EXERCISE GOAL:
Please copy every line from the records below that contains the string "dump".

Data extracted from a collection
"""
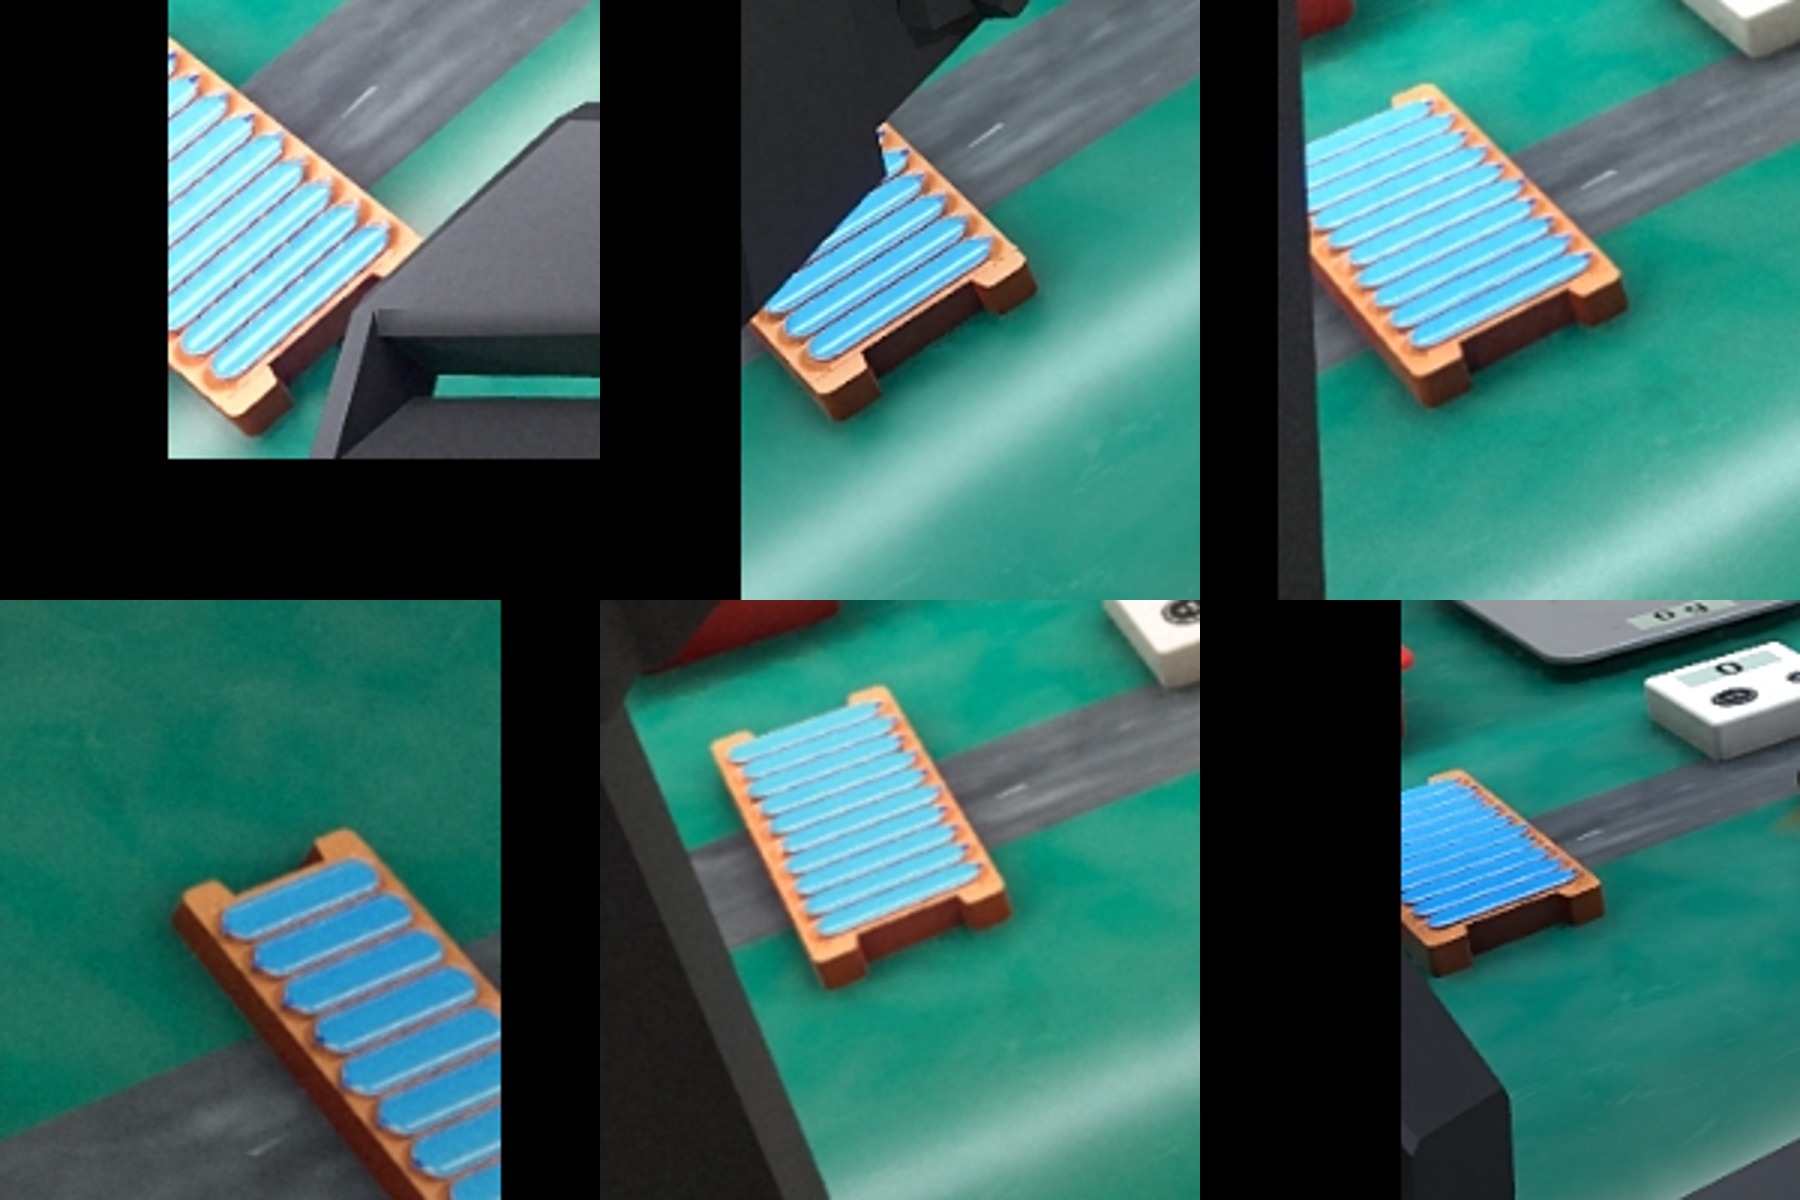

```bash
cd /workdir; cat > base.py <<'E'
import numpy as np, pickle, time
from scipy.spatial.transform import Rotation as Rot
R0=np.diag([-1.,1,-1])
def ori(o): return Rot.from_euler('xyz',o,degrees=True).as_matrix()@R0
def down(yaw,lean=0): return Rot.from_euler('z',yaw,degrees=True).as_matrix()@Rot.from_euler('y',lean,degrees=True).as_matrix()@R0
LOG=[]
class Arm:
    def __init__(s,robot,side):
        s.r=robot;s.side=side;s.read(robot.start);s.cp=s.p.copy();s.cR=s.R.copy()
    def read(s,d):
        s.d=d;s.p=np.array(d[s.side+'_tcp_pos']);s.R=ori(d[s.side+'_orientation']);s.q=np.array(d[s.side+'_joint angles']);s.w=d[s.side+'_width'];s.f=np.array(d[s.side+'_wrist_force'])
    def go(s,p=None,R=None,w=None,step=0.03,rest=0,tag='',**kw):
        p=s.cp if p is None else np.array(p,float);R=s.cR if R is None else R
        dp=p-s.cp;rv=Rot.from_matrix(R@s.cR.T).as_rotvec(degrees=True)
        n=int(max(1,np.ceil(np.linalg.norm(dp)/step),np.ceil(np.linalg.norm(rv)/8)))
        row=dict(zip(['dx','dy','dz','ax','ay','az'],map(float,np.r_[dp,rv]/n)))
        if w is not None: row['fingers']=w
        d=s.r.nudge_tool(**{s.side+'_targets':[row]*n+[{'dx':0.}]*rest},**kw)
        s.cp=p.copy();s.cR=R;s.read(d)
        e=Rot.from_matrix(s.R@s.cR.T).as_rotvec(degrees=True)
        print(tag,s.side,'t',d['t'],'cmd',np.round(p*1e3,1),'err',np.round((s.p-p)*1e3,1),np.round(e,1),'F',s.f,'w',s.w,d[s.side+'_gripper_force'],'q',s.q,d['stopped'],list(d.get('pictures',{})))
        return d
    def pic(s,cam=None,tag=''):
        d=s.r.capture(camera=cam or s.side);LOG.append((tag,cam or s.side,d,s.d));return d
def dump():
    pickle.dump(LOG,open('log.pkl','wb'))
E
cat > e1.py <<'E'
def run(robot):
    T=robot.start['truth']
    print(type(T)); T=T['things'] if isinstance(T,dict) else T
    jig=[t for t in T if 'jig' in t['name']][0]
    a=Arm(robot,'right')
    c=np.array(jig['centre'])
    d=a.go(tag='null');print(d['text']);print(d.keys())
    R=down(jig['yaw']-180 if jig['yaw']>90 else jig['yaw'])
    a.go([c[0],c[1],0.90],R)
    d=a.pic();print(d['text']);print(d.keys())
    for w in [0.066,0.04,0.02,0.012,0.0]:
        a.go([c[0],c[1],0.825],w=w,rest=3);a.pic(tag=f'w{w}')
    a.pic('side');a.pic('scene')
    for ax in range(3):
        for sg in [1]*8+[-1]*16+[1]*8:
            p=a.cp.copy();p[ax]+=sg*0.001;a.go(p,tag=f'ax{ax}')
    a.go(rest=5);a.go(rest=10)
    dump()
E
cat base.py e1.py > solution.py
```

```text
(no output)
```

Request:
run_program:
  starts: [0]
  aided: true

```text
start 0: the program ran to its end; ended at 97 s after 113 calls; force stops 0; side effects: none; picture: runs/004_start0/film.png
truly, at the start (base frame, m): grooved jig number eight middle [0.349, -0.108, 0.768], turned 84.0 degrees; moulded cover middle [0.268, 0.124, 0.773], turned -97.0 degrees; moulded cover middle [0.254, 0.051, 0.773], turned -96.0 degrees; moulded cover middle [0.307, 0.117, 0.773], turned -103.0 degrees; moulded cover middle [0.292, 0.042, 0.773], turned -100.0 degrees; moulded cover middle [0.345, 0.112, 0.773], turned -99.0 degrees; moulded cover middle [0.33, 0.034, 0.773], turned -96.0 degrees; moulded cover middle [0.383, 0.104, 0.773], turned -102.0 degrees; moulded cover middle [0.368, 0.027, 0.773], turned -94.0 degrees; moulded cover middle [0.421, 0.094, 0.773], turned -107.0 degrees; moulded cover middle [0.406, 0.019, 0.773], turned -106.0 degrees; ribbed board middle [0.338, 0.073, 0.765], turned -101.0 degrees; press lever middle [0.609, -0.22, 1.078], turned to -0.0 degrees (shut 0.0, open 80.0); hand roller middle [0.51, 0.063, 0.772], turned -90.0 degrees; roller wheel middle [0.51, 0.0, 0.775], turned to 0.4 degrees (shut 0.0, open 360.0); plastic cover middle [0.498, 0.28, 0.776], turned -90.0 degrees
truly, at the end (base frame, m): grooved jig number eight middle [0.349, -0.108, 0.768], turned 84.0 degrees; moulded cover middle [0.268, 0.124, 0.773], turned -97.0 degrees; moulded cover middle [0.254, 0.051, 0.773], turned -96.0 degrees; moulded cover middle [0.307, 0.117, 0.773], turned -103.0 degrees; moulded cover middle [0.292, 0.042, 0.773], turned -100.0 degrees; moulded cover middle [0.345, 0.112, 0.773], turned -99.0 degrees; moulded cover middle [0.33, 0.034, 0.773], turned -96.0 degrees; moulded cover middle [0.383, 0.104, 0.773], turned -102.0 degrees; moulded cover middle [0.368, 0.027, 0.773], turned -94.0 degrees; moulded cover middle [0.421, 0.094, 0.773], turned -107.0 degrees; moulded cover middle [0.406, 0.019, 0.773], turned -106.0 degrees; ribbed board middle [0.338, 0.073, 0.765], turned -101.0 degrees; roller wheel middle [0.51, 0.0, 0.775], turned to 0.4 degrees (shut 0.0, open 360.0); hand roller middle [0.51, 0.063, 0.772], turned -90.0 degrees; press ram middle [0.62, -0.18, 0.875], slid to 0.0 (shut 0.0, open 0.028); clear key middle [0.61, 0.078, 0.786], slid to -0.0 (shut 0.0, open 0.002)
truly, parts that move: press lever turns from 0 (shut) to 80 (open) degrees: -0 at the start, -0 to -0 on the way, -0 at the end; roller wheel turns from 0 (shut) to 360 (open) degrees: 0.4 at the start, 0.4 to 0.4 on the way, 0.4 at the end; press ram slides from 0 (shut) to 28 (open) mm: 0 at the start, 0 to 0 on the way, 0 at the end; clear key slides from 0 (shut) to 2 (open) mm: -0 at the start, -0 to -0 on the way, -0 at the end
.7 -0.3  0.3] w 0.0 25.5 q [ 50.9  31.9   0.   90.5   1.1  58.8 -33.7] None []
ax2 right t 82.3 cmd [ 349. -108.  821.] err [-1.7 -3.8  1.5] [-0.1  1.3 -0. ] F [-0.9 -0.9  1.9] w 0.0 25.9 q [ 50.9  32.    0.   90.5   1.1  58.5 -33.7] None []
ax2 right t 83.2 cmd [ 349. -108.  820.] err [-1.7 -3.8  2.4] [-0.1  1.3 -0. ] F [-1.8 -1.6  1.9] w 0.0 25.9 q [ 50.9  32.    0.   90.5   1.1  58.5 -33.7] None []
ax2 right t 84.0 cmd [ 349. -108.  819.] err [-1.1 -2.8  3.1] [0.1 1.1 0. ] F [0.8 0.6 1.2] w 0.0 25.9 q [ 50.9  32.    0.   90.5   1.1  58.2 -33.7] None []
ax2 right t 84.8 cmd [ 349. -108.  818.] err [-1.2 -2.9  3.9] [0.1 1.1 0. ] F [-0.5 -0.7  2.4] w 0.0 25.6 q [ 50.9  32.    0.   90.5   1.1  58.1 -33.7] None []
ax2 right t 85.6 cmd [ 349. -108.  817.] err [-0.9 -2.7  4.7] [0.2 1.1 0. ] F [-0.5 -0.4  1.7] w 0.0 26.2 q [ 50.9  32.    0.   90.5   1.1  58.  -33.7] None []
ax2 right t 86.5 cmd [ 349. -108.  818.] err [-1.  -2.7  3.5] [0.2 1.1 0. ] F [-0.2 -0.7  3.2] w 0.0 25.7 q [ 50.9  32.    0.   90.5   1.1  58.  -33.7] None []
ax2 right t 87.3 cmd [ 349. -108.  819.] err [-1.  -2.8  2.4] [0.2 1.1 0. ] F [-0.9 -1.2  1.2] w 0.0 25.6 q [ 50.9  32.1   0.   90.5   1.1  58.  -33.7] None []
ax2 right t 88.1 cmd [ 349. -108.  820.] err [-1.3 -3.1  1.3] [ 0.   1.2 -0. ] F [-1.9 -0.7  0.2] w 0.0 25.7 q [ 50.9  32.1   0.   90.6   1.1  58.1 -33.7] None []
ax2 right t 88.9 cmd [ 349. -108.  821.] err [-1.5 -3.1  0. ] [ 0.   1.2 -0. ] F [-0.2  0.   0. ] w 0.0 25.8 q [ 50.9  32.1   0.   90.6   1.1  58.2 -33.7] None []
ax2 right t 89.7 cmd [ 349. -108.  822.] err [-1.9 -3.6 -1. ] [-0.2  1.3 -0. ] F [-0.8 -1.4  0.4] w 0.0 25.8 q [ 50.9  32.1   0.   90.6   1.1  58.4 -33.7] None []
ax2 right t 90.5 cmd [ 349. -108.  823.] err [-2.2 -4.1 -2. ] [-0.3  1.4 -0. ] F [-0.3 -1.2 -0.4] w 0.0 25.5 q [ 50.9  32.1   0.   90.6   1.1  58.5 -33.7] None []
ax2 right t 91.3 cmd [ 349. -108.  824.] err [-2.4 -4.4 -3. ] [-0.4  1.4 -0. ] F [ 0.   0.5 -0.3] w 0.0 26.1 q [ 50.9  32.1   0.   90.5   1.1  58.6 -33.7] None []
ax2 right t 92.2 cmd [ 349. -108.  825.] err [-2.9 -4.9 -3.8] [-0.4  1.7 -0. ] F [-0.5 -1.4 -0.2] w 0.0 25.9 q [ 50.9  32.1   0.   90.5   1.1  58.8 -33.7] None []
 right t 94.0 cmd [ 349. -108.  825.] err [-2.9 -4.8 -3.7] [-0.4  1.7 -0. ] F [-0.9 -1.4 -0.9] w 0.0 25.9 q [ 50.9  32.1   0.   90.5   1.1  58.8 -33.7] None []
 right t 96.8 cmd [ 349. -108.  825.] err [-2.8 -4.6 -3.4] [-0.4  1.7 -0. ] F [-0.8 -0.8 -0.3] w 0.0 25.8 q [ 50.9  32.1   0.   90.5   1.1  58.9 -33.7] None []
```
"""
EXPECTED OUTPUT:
def dump():
    pickle.dump(LOG,open('log.pkl','wb'))
    dump()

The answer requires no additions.